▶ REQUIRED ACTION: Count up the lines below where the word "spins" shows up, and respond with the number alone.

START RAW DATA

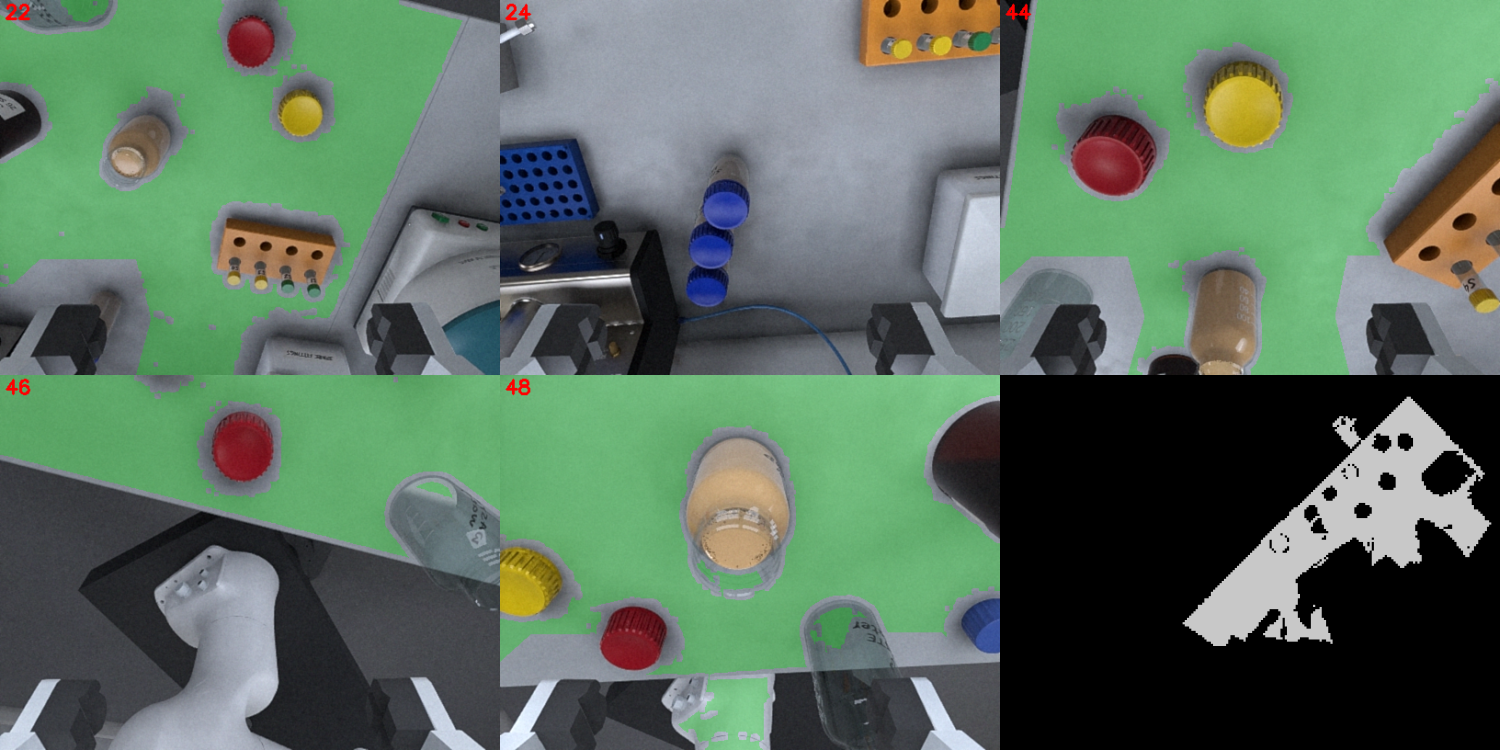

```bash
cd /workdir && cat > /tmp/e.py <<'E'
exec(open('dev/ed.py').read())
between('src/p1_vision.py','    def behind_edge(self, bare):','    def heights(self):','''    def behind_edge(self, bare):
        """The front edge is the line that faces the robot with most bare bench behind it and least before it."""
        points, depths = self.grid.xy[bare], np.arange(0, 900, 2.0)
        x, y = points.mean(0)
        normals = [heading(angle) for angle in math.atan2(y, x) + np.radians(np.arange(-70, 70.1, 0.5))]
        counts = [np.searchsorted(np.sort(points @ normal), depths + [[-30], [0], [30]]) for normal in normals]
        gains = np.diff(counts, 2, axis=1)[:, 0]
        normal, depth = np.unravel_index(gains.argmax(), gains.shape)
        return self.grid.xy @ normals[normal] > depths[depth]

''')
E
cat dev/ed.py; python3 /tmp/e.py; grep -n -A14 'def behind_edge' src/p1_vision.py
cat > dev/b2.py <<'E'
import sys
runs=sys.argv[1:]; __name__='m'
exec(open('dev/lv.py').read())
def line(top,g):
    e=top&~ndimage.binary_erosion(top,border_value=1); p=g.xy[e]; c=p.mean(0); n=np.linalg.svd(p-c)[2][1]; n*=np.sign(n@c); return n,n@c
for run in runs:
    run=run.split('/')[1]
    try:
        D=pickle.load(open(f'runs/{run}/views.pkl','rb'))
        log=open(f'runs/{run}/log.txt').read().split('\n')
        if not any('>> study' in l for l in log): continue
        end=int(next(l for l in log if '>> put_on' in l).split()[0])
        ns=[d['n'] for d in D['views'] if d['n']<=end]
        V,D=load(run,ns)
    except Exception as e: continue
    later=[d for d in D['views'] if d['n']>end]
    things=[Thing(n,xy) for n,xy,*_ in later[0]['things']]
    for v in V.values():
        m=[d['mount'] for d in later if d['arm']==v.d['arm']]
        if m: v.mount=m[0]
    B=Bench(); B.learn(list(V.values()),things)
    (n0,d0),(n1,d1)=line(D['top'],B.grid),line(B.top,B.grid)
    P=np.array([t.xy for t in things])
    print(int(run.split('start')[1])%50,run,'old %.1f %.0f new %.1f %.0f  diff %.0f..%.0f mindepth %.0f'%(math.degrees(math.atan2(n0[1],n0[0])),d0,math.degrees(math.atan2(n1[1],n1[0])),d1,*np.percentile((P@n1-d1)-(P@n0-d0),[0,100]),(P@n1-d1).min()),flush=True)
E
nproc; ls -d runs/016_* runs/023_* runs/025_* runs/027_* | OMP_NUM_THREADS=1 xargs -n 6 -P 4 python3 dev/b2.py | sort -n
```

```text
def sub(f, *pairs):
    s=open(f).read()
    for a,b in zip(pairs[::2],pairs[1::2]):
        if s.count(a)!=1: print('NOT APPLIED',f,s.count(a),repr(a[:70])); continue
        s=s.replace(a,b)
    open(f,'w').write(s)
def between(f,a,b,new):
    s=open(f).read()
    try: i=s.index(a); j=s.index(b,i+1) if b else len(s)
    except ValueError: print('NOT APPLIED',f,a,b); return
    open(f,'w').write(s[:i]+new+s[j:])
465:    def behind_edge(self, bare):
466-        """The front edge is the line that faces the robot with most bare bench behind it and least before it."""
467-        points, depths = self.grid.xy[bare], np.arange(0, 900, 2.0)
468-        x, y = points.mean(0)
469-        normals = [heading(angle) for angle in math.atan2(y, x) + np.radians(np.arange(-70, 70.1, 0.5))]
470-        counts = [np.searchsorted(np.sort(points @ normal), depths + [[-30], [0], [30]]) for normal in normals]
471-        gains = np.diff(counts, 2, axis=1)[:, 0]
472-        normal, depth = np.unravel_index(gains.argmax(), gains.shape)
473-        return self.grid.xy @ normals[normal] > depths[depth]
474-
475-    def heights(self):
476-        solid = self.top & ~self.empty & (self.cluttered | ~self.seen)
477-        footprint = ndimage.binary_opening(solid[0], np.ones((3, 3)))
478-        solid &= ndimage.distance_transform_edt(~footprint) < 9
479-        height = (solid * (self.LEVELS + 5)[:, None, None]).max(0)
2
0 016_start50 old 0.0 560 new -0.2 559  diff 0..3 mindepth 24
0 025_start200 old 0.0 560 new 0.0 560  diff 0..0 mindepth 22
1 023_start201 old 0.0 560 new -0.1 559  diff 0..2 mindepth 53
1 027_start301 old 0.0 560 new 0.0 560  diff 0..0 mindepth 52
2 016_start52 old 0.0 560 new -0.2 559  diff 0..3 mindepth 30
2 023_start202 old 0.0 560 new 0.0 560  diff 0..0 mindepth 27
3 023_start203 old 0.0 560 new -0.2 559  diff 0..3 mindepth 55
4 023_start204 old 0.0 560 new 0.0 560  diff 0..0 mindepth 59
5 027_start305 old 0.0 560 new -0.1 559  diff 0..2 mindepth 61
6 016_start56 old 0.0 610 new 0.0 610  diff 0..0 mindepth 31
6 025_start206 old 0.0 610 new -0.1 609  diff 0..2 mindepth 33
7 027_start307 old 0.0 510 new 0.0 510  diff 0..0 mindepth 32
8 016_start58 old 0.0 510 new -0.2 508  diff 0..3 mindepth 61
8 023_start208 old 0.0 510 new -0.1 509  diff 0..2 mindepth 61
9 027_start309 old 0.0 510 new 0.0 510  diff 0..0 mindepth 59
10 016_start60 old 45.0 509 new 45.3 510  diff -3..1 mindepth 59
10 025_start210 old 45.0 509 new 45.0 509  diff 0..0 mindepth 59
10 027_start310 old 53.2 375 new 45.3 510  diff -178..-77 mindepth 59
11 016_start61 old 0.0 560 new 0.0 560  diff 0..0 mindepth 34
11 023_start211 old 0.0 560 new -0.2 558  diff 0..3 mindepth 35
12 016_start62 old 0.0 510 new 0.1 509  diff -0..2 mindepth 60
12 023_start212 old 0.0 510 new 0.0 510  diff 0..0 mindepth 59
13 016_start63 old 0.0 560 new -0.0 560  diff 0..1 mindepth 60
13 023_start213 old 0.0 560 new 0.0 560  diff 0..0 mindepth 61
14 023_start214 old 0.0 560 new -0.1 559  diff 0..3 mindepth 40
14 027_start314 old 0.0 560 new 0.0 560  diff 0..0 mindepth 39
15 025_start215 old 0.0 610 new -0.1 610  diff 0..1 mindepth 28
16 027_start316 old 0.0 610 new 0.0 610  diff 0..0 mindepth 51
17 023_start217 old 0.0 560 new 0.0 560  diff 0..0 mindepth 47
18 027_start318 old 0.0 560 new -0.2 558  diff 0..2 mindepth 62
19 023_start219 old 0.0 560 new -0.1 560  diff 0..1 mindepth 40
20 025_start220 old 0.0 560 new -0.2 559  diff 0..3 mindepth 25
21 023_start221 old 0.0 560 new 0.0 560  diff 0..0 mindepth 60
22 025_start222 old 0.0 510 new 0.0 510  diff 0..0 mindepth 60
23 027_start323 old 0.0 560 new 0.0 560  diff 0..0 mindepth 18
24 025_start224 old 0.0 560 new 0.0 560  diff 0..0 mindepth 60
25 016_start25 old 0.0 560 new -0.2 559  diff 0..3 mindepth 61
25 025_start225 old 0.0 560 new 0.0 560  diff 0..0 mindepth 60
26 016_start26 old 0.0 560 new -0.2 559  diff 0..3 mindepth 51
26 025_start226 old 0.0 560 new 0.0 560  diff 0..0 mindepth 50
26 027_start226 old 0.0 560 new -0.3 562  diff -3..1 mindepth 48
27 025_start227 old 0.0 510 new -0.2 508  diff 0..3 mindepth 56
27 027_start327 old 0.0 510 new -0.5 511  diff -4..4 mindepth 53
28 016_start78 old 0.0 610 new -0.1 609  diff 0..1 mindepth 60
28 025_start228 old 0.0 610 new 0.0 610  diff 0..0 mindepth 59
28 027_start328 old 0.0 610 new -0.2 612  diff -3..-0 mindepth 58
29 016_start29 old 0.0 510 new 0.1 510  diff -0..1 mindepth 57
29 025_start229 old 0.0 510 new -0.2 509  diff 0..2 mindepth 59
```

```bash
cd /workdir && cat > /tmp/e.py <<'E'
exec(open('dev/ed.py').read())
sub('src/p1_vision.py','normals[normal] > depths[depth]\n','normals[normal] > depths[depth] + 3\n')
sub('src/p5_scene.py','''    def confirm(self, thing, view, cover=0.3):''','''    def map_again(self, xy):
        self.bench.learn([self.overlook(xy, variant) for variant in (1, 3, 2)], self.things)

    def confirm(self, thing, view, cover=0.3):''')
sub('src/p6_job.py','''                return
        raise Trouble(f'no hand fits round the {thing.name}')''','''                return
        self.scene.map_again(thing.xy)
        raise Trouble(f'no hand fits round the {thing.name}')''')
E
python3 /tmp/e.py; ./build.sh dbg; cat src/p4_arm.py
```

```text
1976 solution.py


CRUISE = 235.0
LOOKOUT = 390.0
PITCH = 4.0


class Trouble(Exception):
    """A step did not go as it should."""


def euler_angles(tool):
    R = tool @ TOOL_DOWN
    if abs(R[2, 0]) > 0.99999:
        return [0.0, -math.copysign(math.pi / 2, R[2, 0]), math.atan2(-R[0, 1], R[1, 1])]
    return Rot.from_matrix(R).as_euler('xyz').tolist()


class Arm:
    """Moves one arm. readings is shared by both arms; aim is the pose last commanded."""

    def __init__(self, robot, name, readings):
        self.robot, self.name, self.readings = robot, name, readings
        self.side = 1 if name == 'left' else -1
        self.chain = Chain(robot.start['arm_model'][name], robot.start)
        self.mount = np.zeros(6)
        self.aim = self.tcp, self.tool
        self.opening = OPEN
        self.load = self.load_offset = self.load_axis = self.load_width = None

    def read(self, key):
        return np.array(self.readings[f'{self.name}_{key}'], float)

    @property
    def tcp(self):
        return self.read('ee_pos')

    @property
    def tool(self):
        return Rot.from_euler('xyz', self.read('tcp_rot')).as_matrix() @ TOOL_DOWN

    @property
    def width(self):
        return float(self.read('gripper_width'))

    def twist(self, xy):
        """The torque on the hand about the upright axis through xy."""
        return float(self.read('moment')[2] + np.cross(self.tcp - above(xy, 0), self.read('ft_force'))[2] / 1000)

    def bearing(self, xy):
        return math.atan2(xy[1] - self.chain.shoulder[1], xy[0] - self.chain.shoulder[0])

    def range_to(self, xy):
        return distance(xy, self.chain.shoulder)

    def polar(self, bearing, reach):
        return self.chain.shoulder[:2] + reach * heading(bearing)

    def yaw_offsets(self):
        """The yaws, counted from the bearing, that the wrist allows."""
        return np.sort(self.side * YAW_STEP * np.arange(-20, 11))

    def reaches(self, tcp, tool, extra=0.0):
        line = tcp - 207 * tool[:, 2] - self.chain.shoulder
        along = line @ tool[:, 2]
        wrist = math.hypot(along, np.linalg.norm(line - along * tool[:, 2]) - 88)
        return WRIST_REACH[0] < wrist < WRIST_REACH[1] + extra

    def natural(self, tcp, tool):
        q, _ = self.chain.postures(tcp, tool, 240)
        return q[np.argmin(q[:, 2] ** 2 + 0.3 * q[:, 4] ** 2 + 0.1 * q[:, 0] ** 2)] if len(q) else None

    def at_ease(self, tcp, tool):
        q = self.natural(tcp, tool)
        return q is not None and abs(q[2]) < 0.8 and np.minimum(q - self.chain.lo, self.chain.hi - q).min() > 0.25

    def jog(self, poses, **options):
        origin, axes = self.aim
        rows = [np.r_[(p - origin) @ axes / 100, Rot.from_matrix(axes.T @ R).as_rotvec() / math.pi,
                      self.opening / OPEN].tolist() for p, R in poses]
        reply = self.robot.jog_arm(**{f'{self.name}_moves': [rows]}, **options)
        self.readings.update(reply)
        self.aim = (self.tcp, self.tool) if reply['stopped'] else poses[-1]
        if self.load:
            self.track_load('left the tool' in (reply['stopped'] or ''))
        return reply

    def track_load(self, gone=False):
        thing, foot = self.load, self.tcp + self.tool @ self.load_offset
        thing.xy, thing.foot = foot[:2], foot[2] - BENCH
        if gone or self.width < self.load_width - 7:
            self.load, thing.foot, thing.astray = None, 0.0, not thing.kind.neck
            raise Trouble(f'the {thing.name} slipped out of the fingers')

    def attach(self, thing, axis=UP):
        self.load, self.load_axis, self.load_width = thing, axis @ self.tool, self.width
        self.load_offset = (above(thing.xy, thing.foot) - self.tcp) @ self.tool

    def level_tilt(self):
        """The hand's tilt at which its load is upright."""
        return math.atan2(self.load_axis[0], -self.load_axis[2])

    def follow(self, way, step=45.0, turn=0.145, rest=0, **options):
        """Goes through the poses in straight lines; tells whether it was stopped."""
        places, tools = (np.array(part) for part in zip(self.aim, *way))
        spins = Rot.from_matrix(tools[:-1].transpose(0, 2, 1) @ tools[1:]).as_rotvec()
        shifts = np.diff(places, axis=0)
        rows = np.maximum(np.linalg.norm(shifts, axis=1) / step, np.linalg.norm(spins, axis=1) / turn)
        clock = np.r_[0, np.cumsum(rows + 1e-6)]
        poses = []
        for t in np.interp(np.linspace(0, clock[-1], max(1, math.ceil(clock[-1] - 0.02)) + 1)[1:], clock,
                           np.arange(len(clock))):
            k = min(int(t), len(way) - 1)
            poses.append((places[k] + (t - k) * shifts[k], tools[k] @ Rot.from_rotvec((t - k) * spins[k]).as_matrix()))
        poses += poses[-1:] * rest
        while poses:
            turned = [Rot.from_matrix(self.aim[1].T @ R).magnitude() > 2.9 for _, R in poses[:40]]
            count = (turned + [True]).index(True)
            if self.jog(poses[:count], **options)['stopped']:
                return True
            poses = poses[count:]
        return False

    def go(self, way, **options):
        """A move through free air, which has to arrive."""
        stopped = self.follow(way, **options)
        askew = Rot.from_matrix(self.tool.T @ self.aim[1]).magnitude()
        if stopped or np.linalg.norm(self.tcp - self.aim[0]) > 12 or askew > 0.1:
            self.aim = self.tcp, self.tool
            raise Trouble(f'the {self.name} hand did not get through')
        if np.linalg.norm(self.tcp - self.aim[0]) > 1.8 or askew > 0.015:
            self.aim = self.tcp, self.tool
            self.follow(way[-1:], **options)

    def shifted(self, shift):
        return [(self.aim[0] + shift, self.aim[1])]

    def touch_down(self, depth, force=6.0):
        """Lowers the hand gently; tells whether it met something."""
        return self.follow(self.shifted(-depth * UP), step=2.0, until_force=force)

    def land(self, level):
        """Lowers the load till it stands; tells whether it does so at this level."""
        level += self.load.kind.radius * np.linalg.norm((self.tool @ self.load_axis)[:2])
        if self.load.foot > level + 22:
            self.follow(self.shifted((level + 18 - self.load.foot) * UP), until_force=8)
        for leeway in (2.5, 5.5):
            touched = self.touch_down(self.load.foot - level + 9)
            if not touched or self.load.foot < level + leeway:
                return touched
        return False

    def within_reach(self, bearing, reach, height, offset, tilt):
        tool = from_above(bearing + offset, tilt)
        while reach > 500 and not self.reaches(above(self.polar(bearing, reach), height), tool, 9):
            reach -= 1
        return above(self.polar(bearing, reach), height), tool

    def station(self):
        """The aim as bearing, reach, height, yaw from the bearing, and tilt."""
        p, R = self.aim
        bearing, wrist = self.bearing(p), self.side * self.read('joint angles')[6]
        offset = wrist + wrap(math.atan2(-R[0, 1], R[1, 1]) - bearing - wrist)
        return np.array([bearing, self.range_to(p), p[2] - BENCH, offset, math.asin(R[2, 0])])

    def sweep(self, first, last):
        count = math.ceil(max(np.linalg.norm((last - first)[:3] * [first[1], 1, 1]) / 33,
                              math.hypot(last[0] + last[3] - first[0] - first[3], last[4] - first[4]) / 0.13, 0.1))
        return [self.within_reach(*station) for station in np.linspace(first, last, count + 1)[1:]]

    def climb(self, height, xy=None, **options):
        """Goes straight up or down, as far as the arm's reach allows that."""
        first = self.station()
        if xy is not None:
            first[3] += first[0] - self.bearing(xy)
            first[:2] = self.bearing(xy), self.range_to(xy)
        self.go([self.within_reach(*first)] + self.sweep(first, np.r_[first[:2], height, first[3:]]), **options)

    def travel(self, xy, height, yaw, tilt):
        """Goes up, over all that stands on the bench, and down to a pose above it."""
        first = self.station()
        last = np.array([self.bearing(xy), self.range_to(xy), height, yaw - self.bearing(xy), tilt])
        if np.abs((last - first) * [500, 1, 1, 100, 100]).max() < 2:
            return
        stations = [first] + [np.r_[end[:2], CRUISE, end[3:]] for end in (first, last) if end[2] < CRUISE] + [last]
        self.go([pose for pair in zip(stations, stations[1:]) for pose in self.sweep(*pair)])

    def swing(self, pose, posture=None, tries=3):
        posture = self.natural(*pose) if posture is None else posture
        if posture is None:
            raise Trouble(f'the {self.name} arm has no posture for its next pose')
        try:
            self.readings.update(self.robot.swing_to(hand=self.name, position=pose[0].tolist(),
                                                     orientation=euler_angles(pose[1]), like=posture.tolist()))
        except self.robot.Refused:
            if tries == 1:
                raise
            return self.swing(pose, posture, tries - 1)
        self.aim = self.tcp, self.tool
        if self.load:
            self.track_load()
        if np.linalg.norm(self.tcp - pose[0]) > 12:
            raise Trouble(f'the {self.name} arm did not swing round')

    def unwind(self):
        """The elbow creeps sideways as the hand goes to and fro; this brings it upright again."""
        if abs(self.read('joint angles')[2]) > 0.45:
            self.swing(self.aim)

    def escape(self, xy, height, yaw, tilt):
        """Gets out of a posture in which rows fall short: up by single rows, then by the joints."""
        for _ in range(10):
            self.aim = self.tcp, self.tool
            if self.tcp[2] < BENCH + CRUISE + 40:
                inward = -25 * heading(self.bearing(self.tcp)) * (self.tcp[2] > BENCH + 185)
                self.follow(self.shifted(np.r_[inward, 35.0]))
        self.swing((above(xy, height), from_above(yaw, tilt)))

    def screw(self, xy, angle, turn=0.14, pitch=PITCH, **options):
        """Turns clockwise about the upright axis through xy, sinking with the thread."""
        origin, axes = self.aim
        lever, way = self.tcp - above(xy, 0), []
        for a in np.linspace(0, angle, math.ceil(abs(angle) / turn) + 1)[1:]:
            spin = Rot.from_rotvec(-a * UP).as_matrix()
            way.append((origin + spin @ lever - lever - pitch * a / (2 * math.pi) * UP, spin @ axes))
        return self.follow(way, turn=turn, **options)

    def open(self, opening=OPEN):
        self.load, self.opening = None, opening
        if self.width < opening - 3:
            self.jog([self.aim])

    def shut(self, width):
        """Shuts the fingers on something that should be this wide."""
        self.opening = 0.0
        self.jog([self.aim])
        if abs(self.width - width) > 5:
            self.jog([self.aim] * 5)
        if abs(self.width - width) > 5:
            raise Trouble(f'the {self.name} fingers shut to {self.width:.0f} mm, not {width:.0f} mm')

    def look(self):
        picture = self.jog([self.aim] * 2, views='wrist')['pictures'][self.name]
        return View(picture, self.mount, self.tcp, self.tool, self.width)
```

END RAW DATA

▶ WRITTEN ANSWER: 3